2. Algorithm Development: AverttoTM has an initial threshold algorithm with high accuracy for detecting large vessel occlusion (LVO).
3. Clinical Studies:
Endovascular Clinical Study: StrokeAlert concluded a clinical study involving 50 patients across three clinical centers, namely Rabin, Galilee medical center, Israel, and VDH in Barcelona.
Rat Study: to assess the evolution of stroke over time.
Astronaut study: One of the 14 medical studies performed during the Axiom1 space mission. We monitored astronauts (n=4) for hemodynamic changes before and after a 17-day space mission to assess microgravity's impact on carotid hemodynamics.
4. Business Development (BD): StrokeAlert secured its first external investments and negotiated specific milestones for venture capital firms and institutional investors for future funding.
5. Regulation: StrokeAlert submitted a Qsub FDA submission for a breakthrough medical device in the USA. StrokeAlert received AEMPS registration(Spanish Agency of Medicines and Medical Devices) in Spain based on pilot data for future CE certification.
Avertto’s Ongoing POV:
1. Sensor development: improving the 2nd prototype (201 to 201.1).
2. Algorithm development Identifying and quantifying pulse wave quality and hemodynamic changes during large cerebral artery occlusion (LVO).
3. Multicenter Hospital double-blinded prospective study carotid monitoring for acute stroke-Assessment of hemodynamic changes for detecting large vessel occlusions (LVOs) in high-risk hospitalized patients.
4. Business development and marketing: Establishing strategic partnerships with Key Opinion Leaders (KOLs) at renowned institutions.
5. Existing Patents:
PCT/IL2021/051122 National phase US and IL; filed on 14-Sep-2021, on the system and method
US Provisional Patent Application No. 63/466,297, filed on 14-May-2023, includes algorithm and insertable sensors.
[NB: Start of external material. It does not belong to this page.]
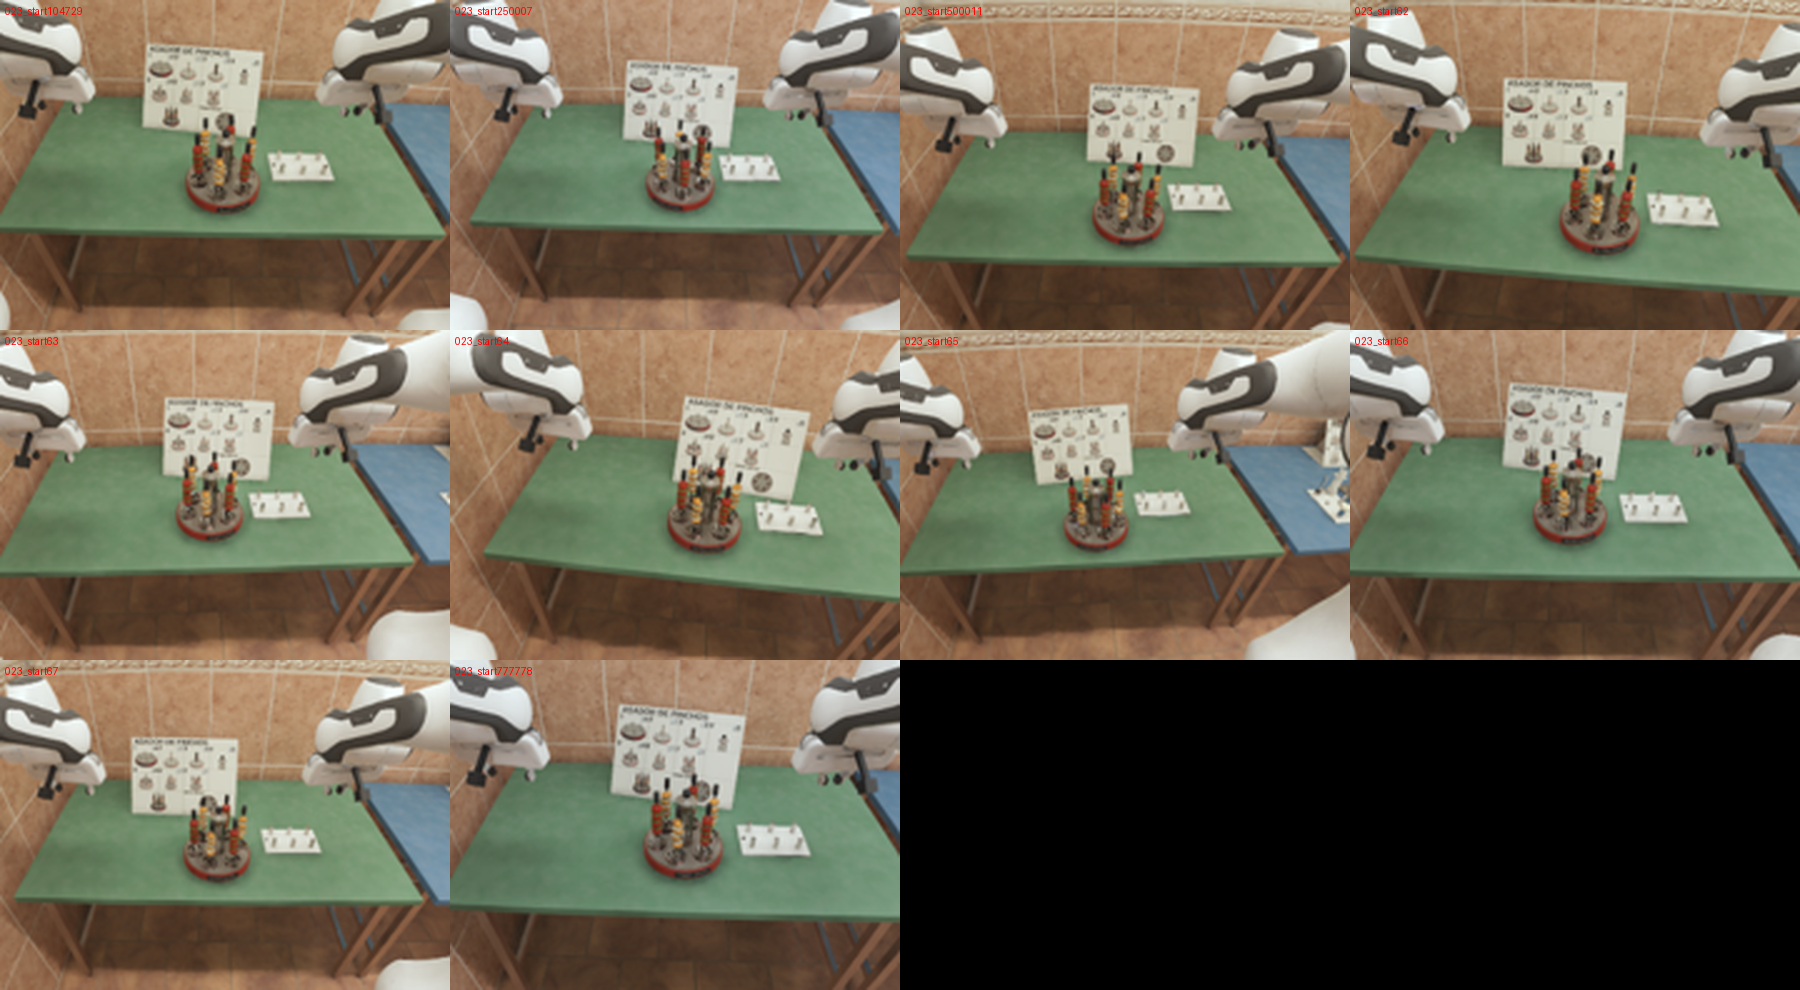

The procedures in this study include carotid artery stenting, aneurysms, and thrombectomies. Thrombectomies, although the minority of cases (n=3), are particularly informative as they are performed on patients who developed LVOs and therefore allow a comparison of the recorded pulse waves during a naturally occurring LVO versus during the period following the procedure after the occlusion has been cleared.
Methods
At the time of analysis, three subjects were recorded while undergoing a thrombectomy. Here we present the results from a representative subject who underwent a thrombectomy. The subject (GMC027) is a 77-year-old male with an LVO in his right middle cerebral artery.
Pulse wave velocity (PWV) was calculated using the distance between sensors (15 cm) divided by the difference in time between the pulse wave foot recording in two adjacent sensors (channels 0 and 1) placed on the carotid artery ipsilateral to the occlusion. Analysis along with calculation of statistics was performed in Matlab (R2023a).
Results
Figure 1 shows the average PWV with the x-axis going forward in time from left to right with measurements before the procedure, during the procedure, both during and between the inflation of balloons, and post-procedure. The successful treatment of the stroke by the performance of a thrombectomy is accompanied by a clear decrease in the PWV, as can be seen by comparing the values before and after the procedure (2.33 ± 0.18 m/s and 1.76 ± 0.65 m/s respectively, t score = 10.6 p<0.0001).
This result is proof of concept that hemodynamic changes, as recorded by sensors over the carotid artery, can be used to detect differences caused by the presence of a stroke-inducing LVO.